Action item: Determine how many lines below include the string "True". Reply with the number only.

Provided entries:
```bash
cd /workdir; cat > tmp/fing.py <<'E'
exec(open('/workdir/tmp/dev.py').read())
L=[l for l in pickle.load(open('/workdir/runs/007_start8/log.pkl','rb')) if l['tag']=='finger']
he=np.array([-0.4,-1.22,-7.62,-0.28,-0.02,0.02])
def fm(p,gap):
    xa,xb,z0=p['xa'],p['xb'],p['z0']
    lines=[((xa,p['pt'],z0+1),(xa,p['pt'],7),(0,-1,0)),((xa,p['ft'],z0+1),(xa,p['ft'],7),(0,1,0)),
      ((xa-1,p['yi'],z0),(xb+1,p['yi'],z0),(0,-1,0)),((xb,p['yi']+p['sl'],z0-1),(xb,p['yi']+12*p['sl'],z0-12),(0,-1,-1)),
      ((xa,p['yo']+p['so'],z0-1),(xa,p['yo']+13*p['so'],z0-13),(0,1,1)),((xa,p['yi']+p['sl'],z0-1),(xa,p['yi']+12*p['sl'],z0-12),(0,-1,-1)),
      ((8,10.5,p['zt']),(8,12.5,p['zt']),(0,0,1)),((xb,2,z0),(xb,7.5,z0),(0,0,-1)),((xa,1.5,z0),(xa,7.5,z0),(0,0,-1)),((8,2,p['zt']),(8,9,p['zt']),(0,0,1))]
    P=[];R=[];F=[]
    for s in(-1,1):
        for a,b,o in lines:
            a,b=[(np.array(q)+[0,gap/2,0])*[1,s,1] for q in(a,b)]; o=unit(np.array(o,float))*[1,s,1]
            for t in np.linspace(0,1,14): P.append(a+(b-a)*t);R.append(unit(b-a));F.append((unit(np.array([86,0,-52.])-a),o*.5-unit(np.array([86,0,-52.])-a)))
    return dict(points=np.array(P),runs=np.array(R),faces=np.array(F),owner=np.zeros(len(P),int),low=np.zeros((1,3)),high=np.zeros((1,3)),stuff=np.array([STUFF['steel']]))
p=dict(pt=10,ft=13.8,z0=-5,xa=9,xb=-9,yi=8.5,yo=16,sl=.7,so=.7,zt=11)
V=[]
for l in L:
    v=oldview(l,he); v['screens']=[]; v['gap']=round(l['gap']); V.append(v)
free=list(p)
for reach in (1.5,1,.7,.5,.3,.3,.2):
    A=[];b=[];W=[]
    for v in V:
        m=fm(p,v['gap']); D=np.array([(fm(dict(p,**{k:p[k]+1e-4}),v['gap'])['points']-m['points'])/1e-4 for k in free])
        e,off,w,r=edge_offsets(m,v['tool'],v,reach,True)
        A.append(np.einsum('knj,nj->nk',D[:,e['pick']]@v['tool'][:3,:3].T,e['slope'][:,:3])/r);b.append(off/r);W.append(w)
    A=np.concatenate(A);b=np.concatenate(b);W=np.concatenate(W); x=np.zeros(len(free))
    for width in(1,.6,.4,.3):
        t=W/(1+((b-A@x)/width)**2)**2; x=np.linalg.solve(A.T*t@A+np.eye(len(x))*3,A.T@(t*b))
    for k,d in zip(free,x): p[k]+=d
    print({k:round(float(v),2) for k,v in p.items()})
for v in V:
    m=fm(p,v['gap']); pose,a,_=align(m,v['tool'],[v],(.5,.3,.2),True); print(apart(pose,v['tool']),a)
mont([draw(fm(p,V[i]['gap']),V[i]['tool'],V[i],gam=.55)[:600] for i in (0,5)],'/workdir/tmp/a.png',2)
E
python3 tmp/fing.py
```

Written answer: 2